Добавить в цитаты Настройки чтения

Страница 97 из 124

— Я уверен, что Сотильо, захватив серебро, тотчас повернул бы назад, чтобы найти убежище в каком-нибудь тихом порту за границей. Это был бы ужасный ущерб, но для нашей экономики еще более убыточно, что серебро затонуло. Выгодней всего, конечно, было бы спрятать его в каком-нибудь безопасном месте, а часть сокровища употребить на то, чтобы подкупить Сотильо. Но я не уверен, что дон Карлос когда-нибудь решился бы на это. Он не приспособлен к костагуанским обычаям, капатас, и тут уже ничего не поделаешь.

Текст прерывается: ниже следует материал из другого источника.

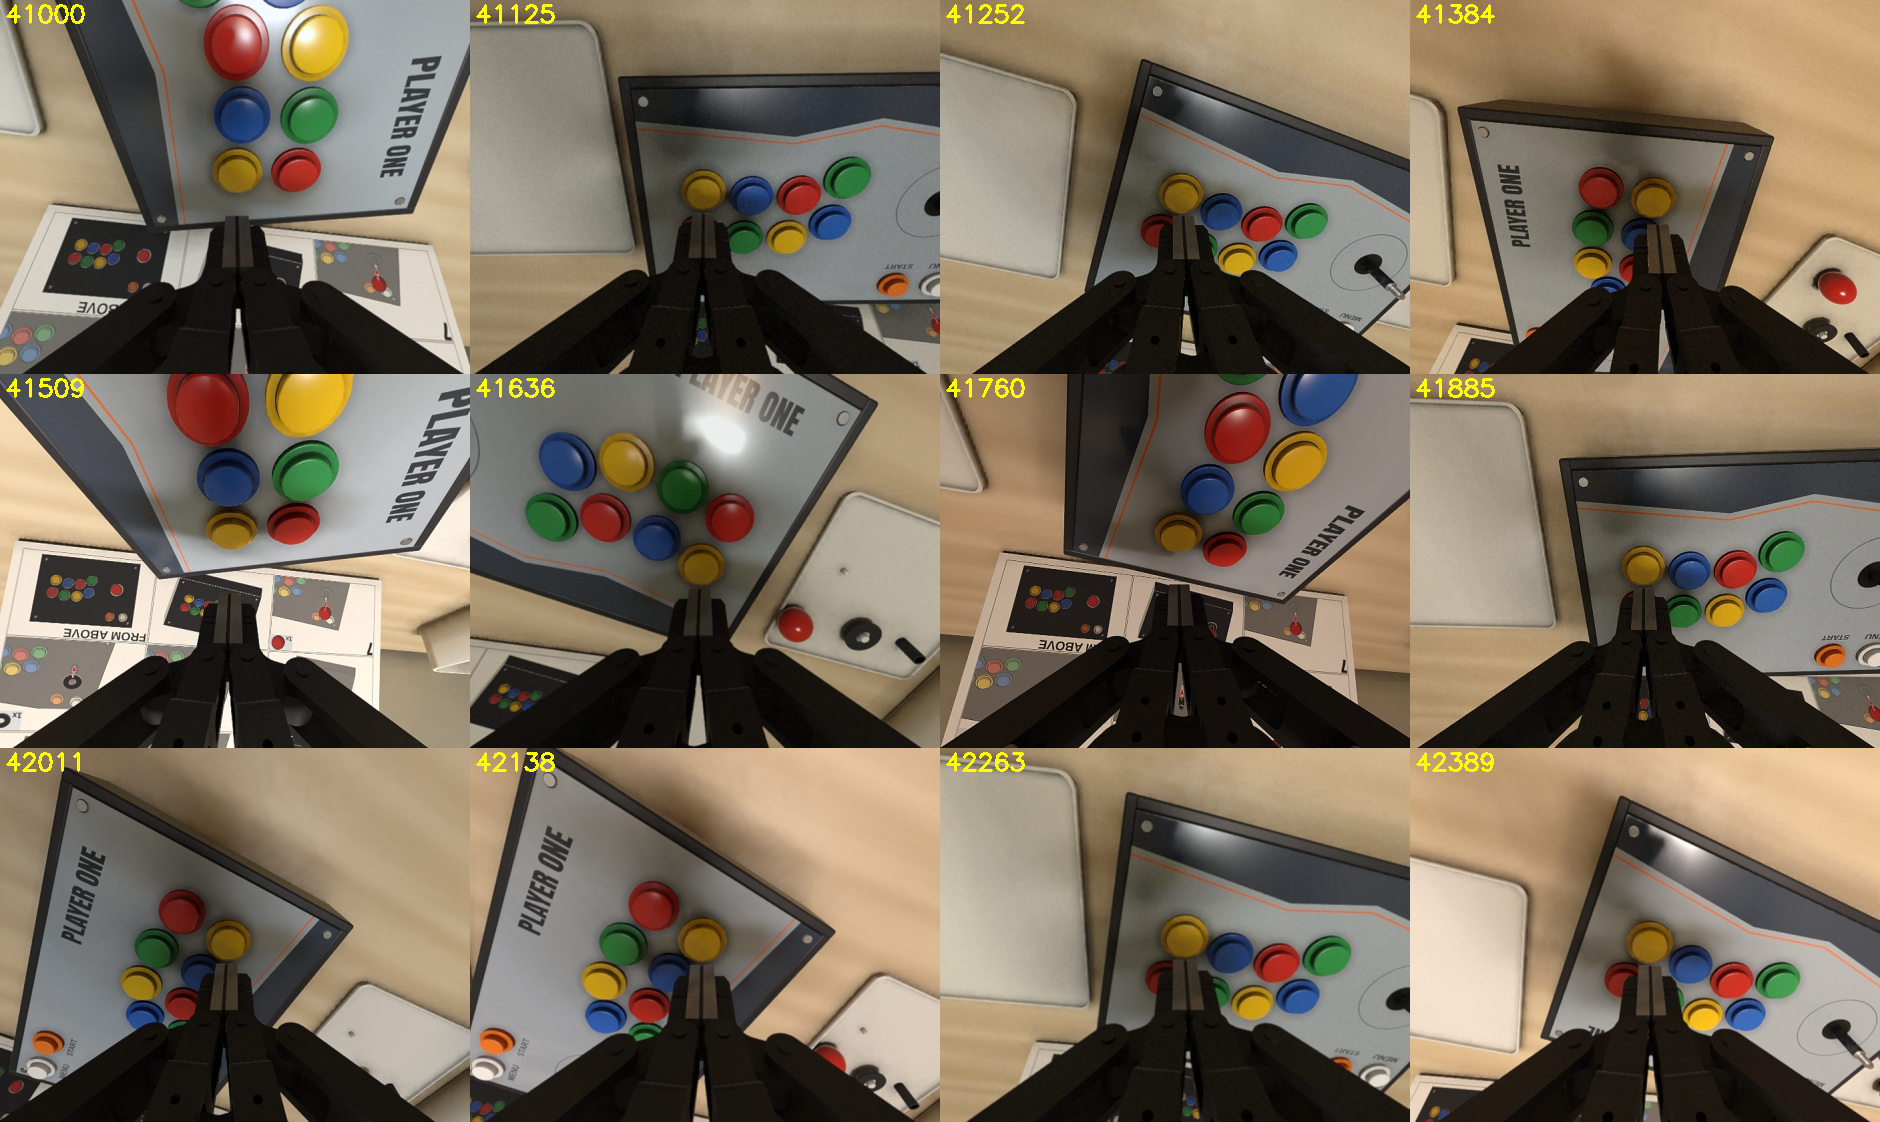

Стоило доктору упомянуть дона Карлоса, и буря гнева снова поднялась в груди капатаса, но ему удалось овладеть собой. Он превратился как бы в другого человека — говорил задумчиво, негромким ровным голосом:

— И что, дон Карлос был бы доволен, если бы я отдал Сотильо серебро?

— Полагаю, что не только он, — ответил доктор мрачно. — Со мной ведь никогда не советуются. Все это затеял Декуд. Думаю, сейчас у них глаза уже открылись. Что до меня, то, если бы какой-нибудь волшебник выбросил на берег это серебро, я бы тотчас отдал его Сотильо. И все одобрили бы мой поступок, насколько я могу судить.

— Волшебник выбросил на берег… — вполголоса повторил Ностромо, затем добавил громко: — Тут не то что волшебник, сеньор, тут и святой не поможет.

— Охотно верю, капатас, — сухо согласился доктор. — Сотильо, — продолжал доктор Монигэм, — еще не развернулся, он еще им себя покажет.

Ностромо слушал его, как во сне, и думал: от меня сейчас не больше толку, чем от этого трупа, который, смутно вырисовываясь во мгле, висит на балке и как будто тоже прислушивается — заброшенный, забытый, ужасный символ человека, не нужного никому.

— Взбрело им на ум и, нисколько со мной не считаясь, отправили меня в море с этим серебром, — вдруг перебил он Монигэма. — Что же они мной совсем не дорожат, por Dios? Видно, им даже голову не хочется утруждать, вашим джентльменам, hombres finos, пока под рукой есть простой человек, всегда готовый рискнуть своей душой и телом? Или, может, у простых людей нет души, как у собаки?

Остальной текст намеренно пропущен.